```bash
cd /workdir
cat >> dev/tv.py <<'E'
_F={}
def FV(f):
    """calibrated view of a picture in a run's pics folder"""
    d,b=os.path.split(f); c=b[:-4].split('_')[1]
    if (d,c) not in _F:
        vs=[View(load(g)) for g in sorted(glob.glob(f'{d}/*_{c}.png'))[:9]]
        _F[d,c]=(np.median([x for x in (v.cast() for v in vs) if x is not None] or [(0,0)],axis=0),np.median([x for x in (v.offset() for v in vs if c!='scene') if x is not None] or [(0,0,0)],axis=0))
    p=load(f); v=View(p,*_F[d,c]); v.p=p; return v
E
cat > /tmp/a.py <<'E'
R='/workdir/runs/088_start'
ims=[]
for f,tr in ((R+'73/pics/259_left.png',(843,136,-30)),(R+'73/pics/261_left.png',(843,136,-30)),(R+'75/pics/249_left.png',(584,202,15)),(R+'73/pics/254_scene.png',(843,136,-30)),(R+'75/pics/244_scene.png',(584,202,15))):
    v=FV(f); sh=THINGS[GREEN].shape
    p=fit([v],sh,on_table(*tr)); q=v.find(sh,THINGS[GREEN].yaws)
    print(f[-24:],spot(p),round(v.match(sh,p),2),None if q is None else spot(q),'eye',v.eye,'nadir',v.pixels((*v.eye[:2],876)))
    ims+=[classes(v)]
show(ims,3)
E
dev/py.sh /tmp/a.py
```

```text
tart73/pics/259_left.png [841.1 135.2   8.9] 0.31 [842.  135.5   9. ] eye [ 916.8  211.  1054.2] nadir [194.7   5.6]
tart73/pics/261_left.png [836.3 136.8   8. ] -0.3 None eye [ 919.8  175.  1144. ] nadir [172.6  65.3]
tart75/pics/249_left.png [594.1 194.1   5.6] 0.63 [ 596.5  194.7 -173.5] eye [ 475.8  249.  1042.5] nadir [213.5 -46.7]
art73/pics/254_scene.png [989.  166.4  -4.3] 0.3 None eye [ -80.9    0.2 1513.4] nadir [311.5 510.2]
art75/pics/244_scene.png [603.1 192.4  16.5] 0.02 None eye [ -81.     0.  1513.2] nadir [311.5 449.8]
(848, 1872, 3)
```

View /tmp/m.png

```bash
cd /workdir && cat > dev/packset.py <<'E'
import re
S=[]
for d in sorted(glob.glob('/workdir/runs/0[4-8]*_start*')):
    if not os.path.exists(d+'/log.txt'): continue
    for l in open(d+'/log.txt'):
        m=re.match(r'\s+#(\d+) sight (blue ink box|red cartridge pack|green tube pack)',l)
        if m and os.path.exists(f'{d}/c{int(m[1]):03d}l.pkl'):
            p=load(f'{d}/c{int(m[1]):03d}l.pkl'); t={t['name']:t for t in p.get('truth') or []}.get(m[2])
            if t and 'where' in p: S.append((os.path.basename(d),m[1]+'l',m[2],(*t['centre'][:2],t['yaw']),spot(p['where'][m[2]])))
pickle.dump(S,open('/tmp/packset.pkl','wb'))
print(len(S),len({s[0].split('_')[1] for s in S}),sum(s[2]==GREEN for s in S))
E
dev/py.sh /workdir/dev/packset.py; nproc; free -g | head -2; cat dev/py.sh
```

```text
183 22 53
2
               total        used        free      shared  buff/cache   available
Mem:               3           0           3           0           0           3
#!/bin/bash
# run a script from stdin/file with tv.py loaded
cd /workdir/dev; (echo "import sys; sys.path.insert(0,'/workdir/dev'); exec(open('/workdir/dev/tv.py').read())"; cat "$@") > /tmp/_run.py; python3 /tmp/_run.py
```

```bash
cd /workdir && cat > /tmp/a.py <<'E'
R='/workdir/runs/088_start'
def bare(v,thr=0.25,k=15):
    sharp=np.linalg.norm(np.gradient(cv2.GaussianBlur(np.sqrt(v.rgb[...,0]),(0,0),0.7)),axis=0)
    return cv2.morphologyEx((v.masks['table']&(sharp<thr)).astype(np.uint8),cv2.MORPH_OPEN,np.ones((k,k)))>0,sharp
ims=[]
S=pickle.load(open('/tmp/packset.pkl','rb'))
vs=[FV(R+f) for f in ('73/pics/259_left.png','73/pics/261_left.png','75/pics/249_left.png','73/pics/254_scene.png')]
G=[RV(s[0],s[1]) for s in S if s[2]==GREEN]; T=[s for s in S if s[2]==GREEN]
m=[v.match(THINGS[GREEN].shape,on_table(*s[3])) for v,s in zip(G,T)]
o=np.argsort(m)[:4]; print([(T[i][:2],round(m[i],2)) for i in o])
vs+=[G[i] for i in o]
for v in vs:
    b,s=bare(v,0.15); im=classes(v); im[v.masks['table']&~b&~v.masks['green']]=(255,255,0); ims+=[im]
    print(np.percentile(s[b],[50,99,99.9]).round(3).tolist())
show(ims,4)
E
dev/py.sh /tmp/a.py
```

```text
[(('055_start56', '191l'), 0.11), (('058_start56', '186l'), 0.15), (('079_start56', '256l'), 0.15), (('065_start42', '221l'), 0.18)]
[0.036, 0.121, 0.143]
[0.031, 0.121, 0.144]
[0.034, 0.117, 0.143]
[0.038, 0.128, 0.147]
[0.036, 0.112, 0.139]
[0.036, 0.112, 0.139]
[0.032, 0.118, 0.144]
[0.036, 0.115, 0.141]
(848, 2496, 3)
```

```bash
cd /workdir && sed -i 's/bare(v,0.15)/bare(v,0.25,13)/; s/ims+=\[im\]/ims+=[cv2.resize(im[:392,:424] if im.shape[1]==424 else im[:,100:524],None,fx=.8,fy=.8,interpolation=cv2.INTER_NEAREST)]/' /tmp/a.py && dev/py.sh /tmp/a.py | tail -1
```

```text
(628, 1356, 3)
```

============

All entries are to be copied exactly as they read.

```bash
cd /workdir
cat >> dev/tv.py <<'E'
_F={}
def FV(f):
    """calibrated view of a picture in a run's pics folder"""
    d,b=os.path.split(f); c=b[:-4].split('_')[1]
    if (d,c) not in _F:
        vs=[View(load(g)) for g in sorted(glob.glob(f'{d}/*_{c}.png'))[:9]]
        _F[d,c]=(np.median([x for x in (v.cast() for v in vs) if x is not None] or [(0,0)],axis=0),np.median([x for x in (v.offset() for v in vs if c!='scene') if x is not None] or [(0,0,0)],axis=0))
    p=load(f); v=View(p,*_F[d,c]); v.p=p; return v
E
cat > /tmp/a.py <<'E'
R='/workdir/runs/088_start'
ims=[]
for f,tr in ((R+'73/pics/259_left.png',(843,136,-30)),(R+'73/pics/261_left.png',(843,136,-30)),(R+'75/pics/249_left.png',(584,202,15)),(R+'73/pics/254_scene.png',(843,136,-30)),(R+'75/pics/244_scene.png',(584,202,15))):
    v=FV(f); sh=THINGS[GREEN].shape
    p=fit([v],sh,on_table(*tr)); q=v.find(sh,THINGS[GREEN].yaws)
    print(f[-24:],spot(p),round(v.match(sh,p),2),None if q is None else spot(q),'eye',v.eye,'nadir',v.pixels((*v.eye[:2],876)))
    ims+=[classes(v)]
show(ims,3)
E
dev/py.sh /tmp/a.py
```

```text
tart73/pics/259_left.png [841.1 135.2   8.9] 0.31 [842.  135.5   9. ] eye [ 916.8  211.  1054.2] nadir [194.7   5.6]
tart73/pics/261_left.png [836.3 136.8   8. ] -0.3 None eye [ 919.8  175.  1144. ] nadir [172.6  65.3]
tart75/pics/249_left.png [594.1 194.1   5.6] 0.63 [ 596.5  194.7 -173.5] eye [ 475.8  249.  1042.5] nadir [213.5 -46.7]
art73/pics/254_scene.png [989.  166.4  -4.3] 0.3 None eye [ -80.9    0.2 1513.4] nadir [311.5 510.2]
art75/pics/244_scene.png [603.1 192.4  16.5] 0.02 None eye [ -81.     0.  1513.2] nadir [311.5 449.8]
(848, 1872, 3)
```

View /tmp/m.png

```bash
cd /workdir && cat > dev/packset.py <<'E'
import re
S=[]
for d in sorted(glob.glob('/workdir/runs/0[4-8]*_start*')):
    if not os.path.exists(d+'/log.txt'): continue
    for l in open(d+'/log.txt'):
        m=re.match(r'\s+#(\d+) sight (blue ink box|red cartridge pack|green tube pack)',l)
        if m and os.path.exists(f'{d}/c{int(m[1]):03d}l.pkl'):
            p=load(f'{d}/c{int(m[1]):03d}l.pkl'); t={t['name']:t for t in p.get('truth') or []}.get(m[2])
            if t and 'where' in p: S.append((os.path.basename(d),m[1]+'l',m[2],(*t['centre'][:2],t['yaw']),spot(p['where'][m[2]])))
pickle.dump(S,open('/tmp/packset.pkl','wb'))
print(len(S),len({s[0].split('_')[1] for s in S}),sum(s[2]==GREEN for s in S))
E
dev/py.sh /workdir/dev/packset.py; nproc; free -g | head -2; cat dev/py.sh
```

```text
183 22 53
2
               total        used        free      shared  buff/cache   available
Mem:               3           0           3           0           0           3
#!/bin/bash
# run a script from stdin/file with tv.py loaded
cd /workdir/dev; (echo "import sys; sys.path.insert(0,'/workdir/dev'); exec(open('/workdir/dev/tv.py').read())"; cat "$@") > /tmp/_run.py; python3 /tmp/_run.py
```

```bash
cd /workdir && cat > /tmp/a.py <<'E'
R='/workdir/runs/088_start'
def bare(v,thr=0.25,k=15):
    sharp=np.linalg.norm(np.gradient(cv2.GaussianBlur(np.sqrt(v.rgb[...,0]),(0,0),0.7)),axis=0)
    return cv2.morphologyEx((v.masks['table']&(sharp<thr)).astype(np.uint8),cv2.MORPH_OPEN,np.ones((k,k)))>0,sharp
ims=[]
S=pickle.load(open('/tmp/packset.pkl','rb'))
vs=[FV(R+f) for f in ('73/pics/259_left.png','73/pics/261_left.png','75/pics/249_left.png','73/pics/254_scene.png')]
G=[RV(s[0],s[1]) for s in S if s[2]==GREEN]; T=[s for s in S if s[2]==GREEN]
m=[v.match(THINGS[GREEN].shape,on_table(*s[3])) for v,s in zip(G,T)]
o=np.argsort(m)[:4]; print([(T[i][:2],round(m[i],2)) for i in o])
vs+=[G[i] for i in o]
for v in vs:
    b,s=bare(v,0.15); im=classes(v); im[v.masks['table']&~b&~v.masks['green']]=(255,255,0); ims+=[im]
    print(np.percentile(s[b],[50,99,99.9]).round(3).tolist())
show(ims,4)
E
dev/py.sh /tmp/a.py
```

```text
[(('055_start56', '191l'), 0.11), (('058_start56', '186l'), 0.15), (('079_start56', '256l'), 0.15), (('065_start42', '221l'), 0.18)]
[0.036, 0.121, 0.143]
[0.031, 0.121, 0.144]
[0.034, 0.117, 0.143]
[0.038, 0.128, 0.147]
[0.036, 0.112, 0.139]
[0.036, 0.112, 0.139]
[0.032, 0.118, 0.144]
[0.036, 0.115, 0.141]
(848, 2496, 3)
```

```bash
cd /workdir && sed -i 's/bare(v,0.15)/bare(v,0.25,13)/; s/ims+=\[im\]/ims+=[cv2.resize(im[:392,:424] if im.shape[1]==424 else im[:,100:524],None,fx=.8,fy=.8,interpolation=cv2.INTER_NEAREST)]/' /tmp/a.py && dev/py.sh /tmp/a.py | tail -1
```

```text
(628, 1356, 3)
```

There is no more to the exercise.